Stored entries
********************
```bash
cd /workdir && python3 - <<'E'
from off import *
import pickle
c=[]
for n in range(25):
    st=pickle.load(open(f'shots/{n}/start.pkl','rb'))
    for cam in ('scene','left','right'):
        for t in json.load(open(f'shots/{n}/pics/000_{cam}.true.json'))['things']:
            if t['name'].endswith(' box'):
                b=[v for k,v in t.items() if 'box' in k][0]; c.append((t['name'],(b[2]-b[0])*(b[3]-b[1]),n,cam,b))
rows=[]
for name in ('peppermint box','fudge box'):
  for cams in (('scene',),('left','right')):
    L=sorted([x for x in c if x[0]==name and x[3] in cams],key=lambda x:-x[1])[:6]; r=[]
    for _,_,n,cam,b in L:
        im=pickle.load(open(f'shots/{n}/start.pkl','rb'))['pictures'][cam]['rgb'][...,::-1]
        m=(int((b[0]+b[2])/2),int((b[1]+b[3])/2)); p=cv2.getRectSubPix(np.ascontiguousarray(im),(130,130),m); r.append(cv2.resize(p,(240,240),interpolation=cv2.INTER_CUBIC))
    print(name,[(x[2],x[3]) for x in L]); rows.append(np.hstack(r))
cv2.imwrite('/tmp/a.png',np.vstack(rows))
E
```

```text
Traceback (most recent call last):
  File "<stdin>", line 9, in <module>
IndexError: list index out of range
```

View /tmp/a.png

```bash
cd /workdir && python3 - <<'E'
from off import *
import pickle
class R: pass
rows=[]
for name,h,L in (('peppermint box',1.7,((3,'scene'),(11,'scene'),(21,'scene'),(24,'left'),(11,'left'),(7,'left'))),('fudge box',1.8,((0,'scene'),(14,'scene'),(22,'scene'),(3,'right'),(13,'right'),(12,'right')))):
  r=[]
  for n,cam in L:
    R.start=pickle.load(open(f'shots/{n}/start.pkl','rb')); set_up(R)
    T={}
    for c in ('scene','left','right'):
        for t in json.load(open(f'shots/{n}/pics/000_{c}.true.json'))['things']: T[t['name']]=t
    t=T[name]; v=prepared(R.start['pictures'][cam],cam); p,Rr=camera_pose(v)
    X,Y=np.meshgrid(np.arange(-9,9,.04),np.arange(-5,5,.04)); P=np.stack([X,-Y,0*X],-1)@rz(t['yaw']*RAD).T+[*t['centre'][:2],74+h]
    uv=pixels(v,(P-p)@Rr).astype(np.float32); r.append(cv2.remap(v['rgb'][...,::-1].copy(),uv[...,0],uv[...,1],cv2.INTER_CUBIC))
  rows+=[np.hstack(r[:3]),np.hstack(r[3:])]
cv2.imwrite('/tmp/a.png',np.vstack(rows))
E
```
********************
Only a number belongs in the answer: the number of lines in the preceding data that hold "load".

5